Come è stato osservato,
nelle Note [ai Pariser Manuskripte del 1844] compare … una diffusa analisi del carattere feticistico dello scambio, estremamente significativa per comprendere
l'atteggiamento teorico di Marx e lo stretto
legame che già nel 1844 unisce il feticismo dello scambio con l'alienazione del
lavoro. Lo studio di questa analisi ha
almeno un duplice senso: da un lato è una introduzione e nello stesso tempo un
chiarimento delle pagine centrali dei Manoscritti
dedicate al lavoro alienato; dall'altro lato è una risposta ante litteram di Marx a coloro i quali
intenderanno poi vedere nel suo pensiero uno sviluppo dal concetto filosofico
di lavoro alienato al concetto economico (o, se vogliamo, scientifico) di feticismo
della merce.” ( P.A. Rovatti, Critica e scientificità in Marx, Feltrinelli 1973.: 27).
Da quanto abbiamo visto
fino ad ora, possiamo dire che in Das
Kapital opera una contrapposizione, indubbiamente hegeliana, tra la
concezione, da un lato, dell’oggetto (la
KPW) come totalità organica, che ha entro di sé l’ insieme delle proprie parti
e delle leggi, che le relazionano dinamicamente, e, dall’altro, una visione del
reale, sollecitata proprio dalla stessa KPW, dominato dalla separatezza/esteriorità
di quelle, che pure son parti della totalità sociale, e dalla esteriorità delle
leggi, che ne strutturano la reale connessione ed interazione dinamica.

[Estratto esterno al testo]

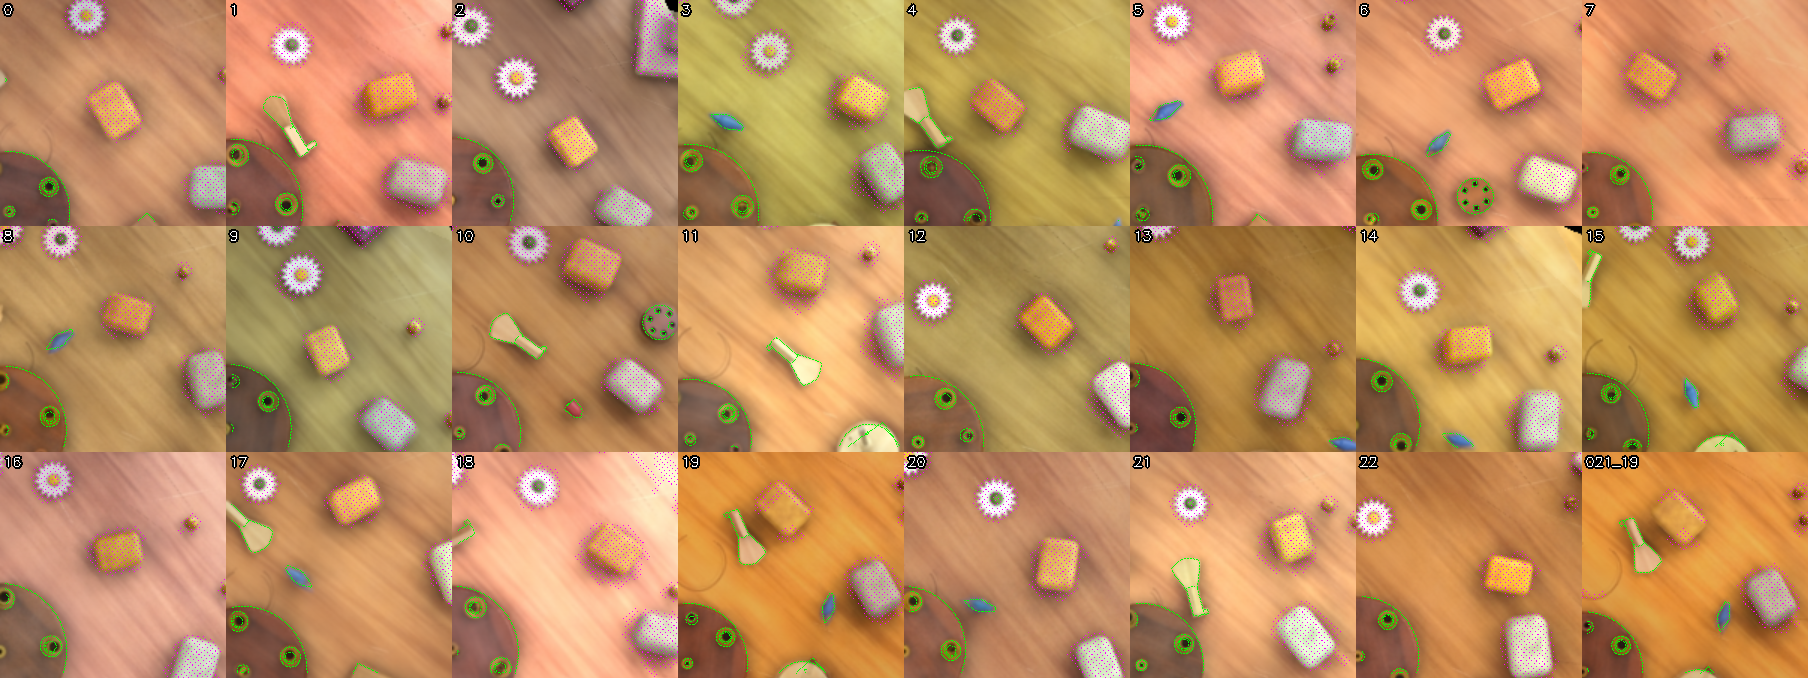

Di qui
l’effetto di ‘naturalizzazione’, o ‘oggettualizzazione’, che si realizza nell’oscillazione
(apparente, ma in questo limite reale, effettiva) da casualità a necessità
‘positiva’.
La totalità organica è il
Vorbild, attraverso cui Marx vede il
mondo della KPW e che ricava da Hegel -dir questo non significa
concepire il Vorbild in termini di
mèra mossa convenzionale o di mèro presupposto arbitrario: quel Vorbild o modello è <suggerito> da
un’ intera storia del pensiero filosofico, come anche economico, e dalle sue
difficoltà. Il tema del feticismo della merce si colloca qua dentro e, dunque, si
lega all’ orientamento di Marx ad assumere come vero il modello in questione.